TECHNICAL DESIGN GUIDE

How does a plate heat exchanger work?

Plate heat exchangers (PHEs) have become the definitive solution for heat transfer in modern UK building services, largely replacing traditional shell-and-tube calorifiers. Whether utilised for hydraulic separation in high-rise district heating, domestic hot water (DHW) generation, or as interface units for low-carbon heat pump arrays, the PHE offers unparalleled thermal efficiency within a compact footprint. This guide examines the fluid dynamics, mechanical construction, and specification criteria essential for M&E consultants and plant-room engineers.

10 June 2026 10 min readPlate heat exchangers
How does a plate heat exchanger work? — UKGP gasketed plate heat exchanger for commercial plant rooms
UKGP gasketed plate heat exchanger for commercial plant rooms

The Fundamentals of Thermal Transfer in PHEs

At its core, a plate heat exchanger facilitates the transfer of thermal energy between two fluids without them ever coming into direct contact. This is achieved by passing the fluids through a series of thin, corrugated metal plates. In a standard liquid-to-liquid application, the hot medium (primary) and the cold medium (secondary) flow through alternate channels created by the plate stack. The heat is conducted through the plate material—typically stainless steel—driven by the temperature gradient between the two circuits.

Unlike shell-and-tube exchangers, which rely on large volumes of fluid, the PHE utilises thin films of liquid. This design achieves a significantly higher heat transfer coefficient because the plate corrugations (often referred to as 'chevron' or 'herringbone' patterns) induce intentional turbulence. This turbulence breaks down the boundary layer of the fluid, ensuring that even at low flow rates, the heat transfer remains efficient. This characteristic allows for a very 'close approach,' where the output temperature of the secondary fluid can get within 1°C to 2°C of the primary inlet temperature.

In UK building services, the pressure drop across the plate pack is a critical design constraint. While higher turbulence leads to better heat transfer, it also increases the pumping energy required to move fluid through the narrow channels. Engineers must therefore strike a balance between thermal performance (size of the unit) and the operational costs associated with system pressure losses, typically aiming for drops between 20 kPa and 60 kPa for commercial heating applications.
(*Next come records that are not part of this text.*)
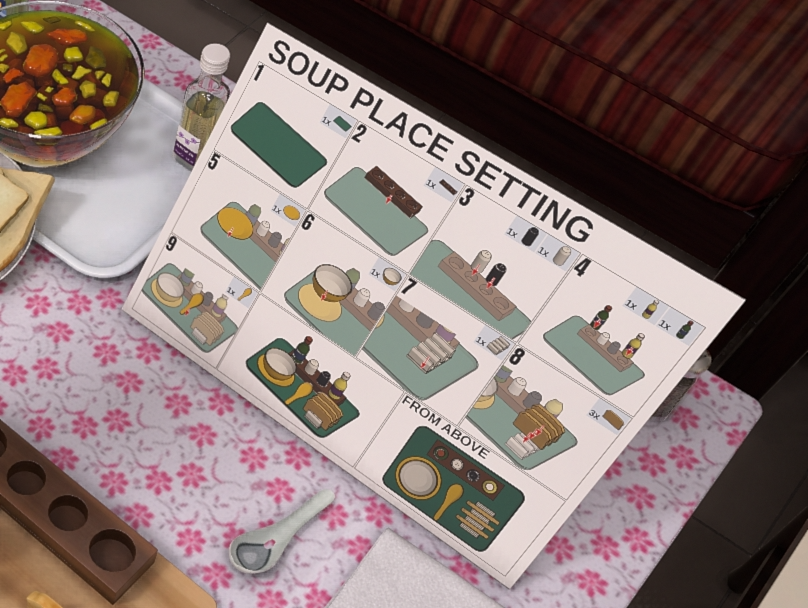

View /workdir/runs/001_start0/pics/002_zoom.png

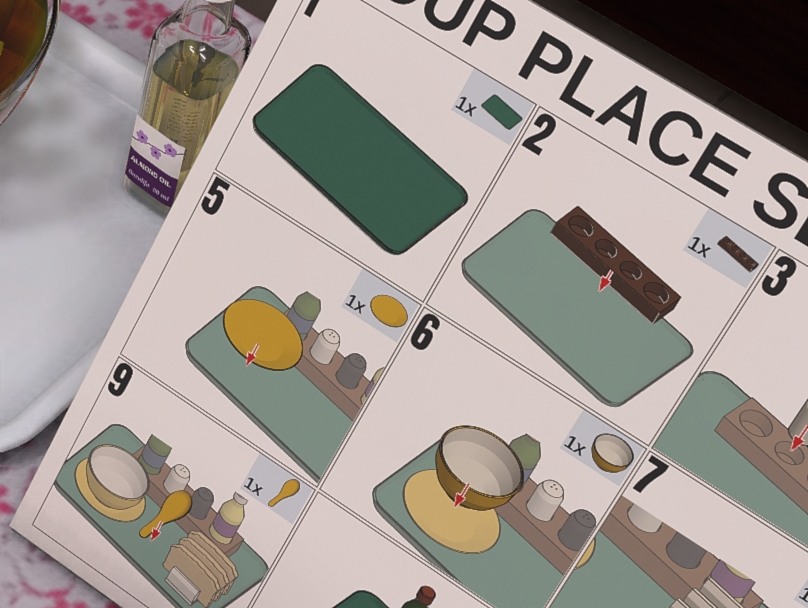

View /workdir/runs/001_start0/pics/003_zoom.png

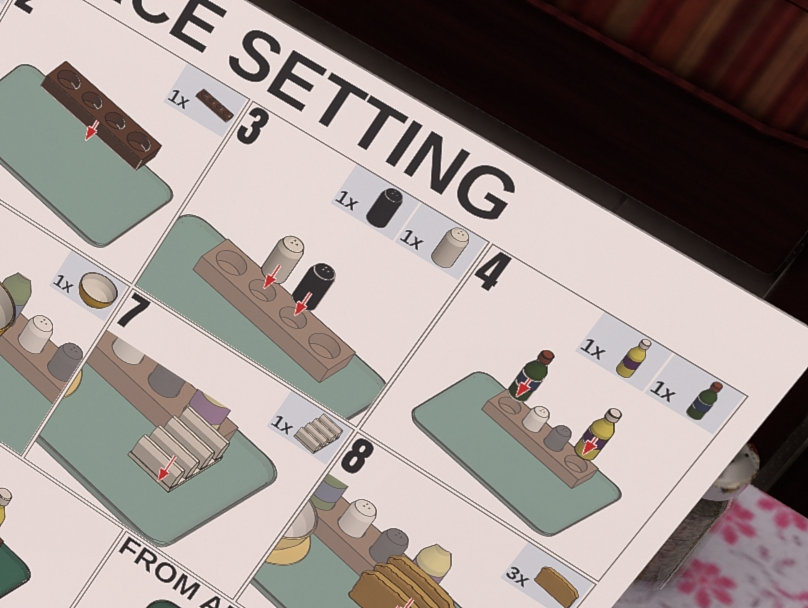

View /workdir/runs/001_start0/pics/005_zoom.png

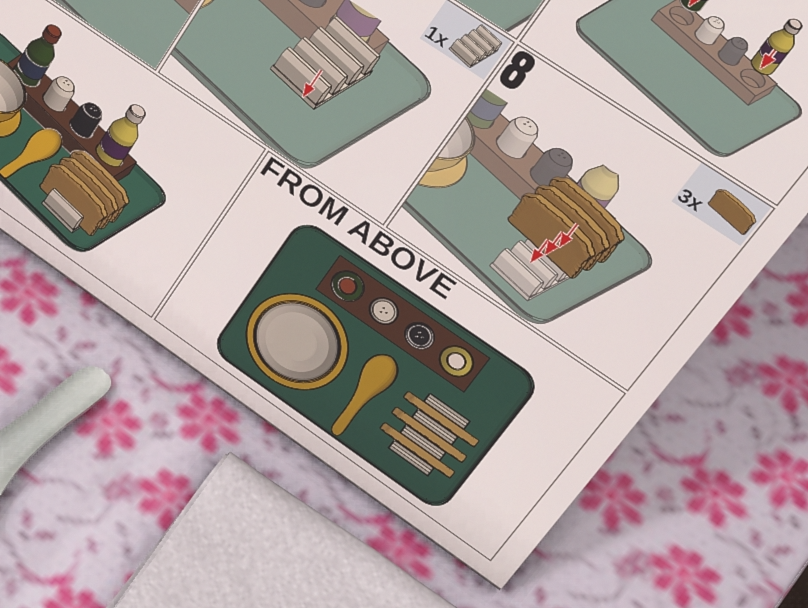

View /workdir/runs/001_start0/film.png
  • Primary and secondary fluid isolation.
  • Corrugated plate patterns to induce turbulence.
  • High surface-area-to-volume ratio.
  • Counter-current flow regimes.

Frequently asked questions

Should I specify a brazed or gasketed heat exchanger?

Brazed units are more compact and higher-pressure capable but cannot be opened for cleaning. Gasketed units (GPHEs) can be disassembled for plate cleaning or frame expansion, making them better suited for systems with higher fouling risks or where future load changes are expected.

What is the significance of LMTD in PHE selection?

The LMTD expresses the average temperature difference between the hot and cold fluids. A smaller LMTD indicates a more efficient heat transfer but requires a larger surface area (more plates), which impacts both the footprint and the capital cost.

How does water quality affect PHE performance?

BSRIA BG29/21 and BG50 highlight that PHEs act as debris traps. While the PHE transfers heat, it often protects expensive plant like chillers or boilers. High-efficiency filtration is required to prevent the narrow plate channels from clogging.

What is a typical 'approach temperature' for UK building services?

Approach temperature is the difference between the primary inlet and secondary outlet (or vice versa). In UK district heating, an approach of 2°C to 5°C is common. Narrower approaches increase plate count and pressure drop.